To capitalize on last week’s announcement, scholars, trade association experts and venture capitalists said, the government and private sector must dedicate a lot more cash to make nuclear fusion a realistic solution.

Nearly $5 billion has been invested in the industry, trade association data shows, with about $2.8 billion coming in the past year.

Much of that has come from the private sector. The government, mostly through the Energy Department’s Fusion Energy Sciences program, is spending about $700 million a year to fund the science.

Andrew Holland, chief executive of the Fusion Industry Association, said the government has a plan to get nuclear fusion test facilities up within the next decade, but to achieve that, more money is needed.

“It’s a good plan,” he said. “But they haven’t matched their budget to their ambition.”

Holland said an additional $1 billion to $2 billion in government funding over the next five years, along with an increase in the Fusion Energy Sciences budget from roughly $700 million to $1 billion, would be the kind of robust funding that’s needed.

It would help power research, absorb manufacturing costs and provide subsidies to make nuclear fusion economically feasible for companies to pursue.

“Time is money,” said Carlos Paz-Soldan, an associate professor of applied physics at Columbia University. “Money is time.”

4. The fuel matters

Many researchers use a fuel source composed of deuterium and tritium, variants of hydrogen.

Deuterium is found in seawater and is abundant.

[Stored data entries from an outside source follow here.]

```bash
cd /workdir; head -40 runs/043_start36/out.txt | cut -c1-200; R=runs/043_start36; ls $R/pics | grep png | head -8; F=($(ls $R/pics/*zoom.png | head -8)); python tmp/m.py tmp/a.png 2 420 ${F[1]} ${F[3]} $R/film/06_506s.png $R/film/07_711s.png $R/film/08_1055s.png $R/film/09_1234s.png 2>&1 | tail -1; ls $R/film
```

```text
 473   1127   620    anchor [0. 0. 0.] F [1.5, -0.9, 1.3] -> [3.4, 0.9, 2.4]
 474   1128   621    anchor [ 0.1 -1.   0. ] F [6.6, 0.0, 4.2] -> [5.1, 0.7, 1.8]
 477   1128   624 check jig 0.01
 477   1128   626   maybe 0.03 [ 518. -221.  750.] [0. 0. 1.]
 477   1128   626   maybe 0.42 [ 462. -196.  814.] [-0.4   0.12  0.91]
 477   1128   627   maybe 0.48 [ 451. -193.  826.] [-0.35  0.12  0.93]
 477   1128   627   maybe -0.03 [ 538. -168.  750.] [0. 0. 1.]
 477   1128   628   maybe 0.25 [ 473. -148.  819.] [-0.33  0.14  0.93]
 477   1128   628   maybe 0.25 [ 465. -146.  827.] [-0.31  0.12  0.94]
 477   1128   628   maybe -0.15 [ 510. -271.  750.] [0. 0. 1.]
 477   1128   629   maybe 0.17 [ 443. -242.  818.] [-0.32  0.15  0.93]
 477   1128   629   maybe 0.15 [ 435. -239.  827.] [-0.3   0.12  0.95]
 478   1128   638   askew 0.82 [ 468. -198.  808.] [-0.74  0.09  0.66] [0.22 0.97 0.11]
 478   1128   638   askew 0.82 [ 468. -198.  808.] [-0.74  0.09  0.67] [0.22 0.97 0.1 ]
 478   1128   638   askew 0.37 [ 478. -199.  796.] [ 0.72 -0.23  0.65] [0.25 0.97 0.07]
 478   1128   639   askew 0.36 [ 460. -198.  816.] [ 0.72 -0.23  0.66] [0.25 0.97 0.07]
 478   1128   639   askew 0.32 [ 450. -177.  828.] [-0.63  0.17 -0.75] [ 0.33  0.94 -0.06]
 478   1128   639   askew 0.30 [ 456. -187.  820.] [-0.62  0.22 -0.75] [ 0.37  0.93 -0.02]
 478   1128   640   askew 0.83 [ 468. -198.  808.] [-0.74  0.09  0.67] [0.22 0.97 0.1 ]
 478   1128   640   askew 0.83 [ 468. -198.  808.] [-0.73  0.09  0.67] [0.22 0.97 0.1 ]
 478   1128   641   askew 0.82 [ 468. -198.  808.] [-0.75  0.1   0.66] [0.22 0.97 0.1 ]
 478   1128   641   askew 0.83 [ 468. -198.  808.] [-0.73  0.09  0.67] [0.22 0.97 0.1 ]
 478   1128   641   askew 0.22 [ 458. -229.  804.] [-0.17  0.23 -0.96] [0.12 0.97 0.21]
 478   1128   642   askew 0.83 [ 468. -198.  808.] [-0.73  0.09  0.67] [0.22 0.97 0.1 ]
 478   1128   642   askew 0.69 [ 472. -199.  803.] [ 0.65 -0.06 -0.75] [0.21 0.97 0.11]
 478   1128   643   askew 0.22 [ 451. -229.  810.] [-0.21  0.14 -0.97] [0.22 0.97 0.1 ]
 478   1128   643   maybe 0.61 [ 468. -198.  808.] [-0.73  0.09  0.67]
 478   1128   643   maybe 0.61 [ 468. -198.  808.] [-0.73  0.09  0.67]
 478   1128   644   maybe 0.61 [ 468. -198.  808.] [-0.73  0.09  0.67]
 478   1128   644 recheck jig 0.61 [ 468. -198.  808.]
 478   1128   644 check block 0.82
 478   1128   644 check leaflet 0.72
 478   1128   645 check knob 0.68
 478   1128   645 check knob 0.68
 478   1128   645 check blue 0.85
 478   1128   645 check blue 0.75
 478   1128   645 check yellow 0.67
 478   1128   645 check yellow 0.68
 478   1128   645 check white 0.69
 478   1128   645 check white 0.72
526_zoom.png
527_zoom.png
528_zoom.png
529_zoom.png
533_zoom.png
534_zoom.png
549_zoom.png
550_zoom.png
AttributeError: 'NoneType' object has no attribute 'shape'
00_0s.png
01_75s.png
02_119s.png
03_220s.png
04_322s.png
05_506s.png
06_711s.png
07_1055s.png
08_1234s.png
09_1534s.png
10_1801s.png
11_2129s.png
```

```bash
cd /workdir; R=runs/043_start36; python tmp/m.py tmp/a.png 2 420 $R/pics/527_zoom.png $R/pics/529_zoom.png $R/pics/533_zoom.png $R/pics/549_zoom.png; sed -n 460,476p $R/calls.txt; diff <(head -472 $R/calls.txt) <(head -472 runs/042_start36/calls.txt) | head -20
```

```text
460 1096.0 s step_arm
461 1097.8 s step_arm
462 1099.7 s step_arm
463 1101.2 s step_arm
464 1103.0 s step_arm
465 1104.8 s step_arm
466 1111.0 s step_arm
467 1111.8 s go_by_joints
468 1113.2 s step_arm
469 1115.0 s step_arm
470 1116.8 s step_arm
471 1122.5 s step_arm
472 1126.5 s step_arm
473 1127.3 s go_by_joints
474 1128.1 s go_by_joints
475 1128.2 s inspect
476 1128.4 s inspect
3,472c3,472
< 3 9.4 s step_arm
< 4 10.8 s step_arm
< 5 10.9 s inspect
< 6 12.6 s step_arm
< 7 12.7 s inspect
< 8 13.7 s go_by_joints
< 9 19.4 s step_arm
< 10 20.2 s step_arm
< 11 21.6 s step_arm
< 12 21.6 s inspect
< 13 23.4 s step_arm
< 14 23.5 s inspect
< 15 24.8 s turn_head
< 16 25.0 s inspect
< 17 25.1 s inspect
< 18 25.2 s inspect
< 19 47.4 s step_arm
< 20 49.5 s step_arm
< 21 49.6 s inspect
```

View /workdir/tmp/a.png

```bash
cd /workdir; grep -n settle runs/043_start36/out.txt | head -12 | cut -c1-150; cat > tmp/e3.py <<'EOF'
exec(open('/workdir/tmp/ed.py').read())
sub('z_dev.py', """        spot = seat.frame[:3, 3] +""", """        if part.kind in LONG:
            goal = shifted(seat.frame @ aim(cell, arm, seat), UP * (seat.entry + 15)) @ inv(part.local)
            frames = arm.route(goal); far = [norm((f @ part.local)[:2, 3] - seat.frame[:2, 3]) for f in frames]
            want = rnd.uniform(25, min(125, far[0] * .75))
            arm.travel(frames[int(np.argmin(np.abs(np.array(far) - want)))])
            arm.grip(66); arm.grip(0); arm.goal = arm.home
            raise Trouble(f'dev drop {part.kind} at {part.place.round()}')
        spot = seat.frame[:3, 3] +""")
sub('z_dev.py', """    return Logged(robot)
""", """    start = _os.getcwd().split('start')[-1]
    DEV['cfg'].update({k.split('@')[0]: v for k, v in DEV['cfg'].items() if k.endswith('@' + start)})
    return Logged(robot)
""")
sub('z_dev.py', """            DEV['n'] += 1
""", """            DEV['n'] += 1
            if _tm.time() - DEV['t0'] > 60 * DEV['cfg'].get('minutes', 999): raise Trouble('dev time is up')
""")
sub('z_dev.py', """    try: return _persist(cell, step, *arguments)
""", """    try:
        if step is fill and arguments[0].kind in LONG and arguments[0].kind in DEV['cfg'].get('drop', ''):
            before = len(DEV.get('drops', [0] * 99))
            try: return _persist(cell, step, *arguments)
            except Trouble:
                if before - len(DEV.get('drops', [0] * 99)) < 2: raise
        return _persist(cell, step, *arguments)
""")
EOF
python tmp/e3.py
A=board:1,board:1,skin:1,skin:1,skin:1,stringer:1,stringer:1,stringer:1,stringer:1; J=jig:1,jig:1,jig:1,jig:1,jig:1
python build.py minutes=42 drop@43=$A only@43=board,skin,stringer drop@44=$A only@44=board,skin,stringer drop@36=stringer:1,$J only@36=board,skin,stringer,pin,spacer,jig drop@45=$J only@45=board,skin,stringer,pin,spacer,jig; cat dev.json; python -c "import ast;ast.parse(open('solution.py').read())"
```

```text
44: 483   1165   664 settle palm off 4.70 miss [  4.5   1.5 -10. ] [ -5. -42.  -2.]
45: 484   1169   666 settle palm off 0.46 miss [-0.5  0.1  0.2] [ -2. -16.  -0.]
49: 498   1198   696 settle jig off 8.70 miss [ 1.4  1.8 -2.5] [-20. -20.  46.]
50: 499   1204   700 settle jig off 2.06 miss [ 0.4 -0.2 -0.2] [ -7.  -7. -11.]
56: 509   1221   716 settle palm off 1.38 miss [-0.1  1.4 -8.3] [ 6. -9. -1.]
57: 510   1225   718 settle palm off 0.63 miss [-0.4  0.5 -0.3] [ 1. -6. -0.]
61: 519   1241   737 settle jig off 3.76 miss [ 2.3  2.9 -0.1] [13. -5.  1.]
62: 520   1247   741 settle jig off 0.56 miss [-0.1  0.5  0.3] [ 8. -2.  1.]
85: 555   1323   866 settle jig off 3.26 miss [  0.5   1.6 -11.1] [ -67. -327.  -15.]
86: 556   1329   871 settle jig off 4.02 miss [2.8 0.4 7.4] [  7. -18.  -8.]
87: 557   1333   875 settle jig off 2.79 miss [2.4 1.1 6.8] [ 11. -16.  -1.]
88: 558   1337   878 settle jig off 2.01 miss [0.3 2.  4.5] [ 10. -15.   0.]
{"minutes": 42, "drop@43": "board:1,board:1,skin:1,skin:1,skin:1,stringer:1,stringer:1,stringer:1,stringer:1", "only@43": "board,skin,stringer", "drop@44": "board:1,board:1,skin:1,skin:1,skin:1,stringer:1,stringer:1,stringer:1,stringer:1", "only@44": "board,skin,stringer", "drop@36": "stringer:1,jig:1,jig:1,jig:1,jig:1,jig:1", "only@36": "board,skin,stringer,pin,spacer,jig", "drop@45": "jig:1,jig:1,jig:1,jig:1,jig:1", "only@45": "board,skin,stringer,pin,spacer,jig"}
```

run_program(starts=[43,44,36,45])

Tritium produced naturally is extremely rare and in a potential shortage. Companies would have to find a way to source it in mass, probably getting it from nuclear reactors, which create it as a byproduct.

Another fuel source is pB11, a combination of hydrogen and boron. But that fuel needs to be heated to far higher temperatures than other variants to create fusion energy, which can bring safety risks, multiple experts said.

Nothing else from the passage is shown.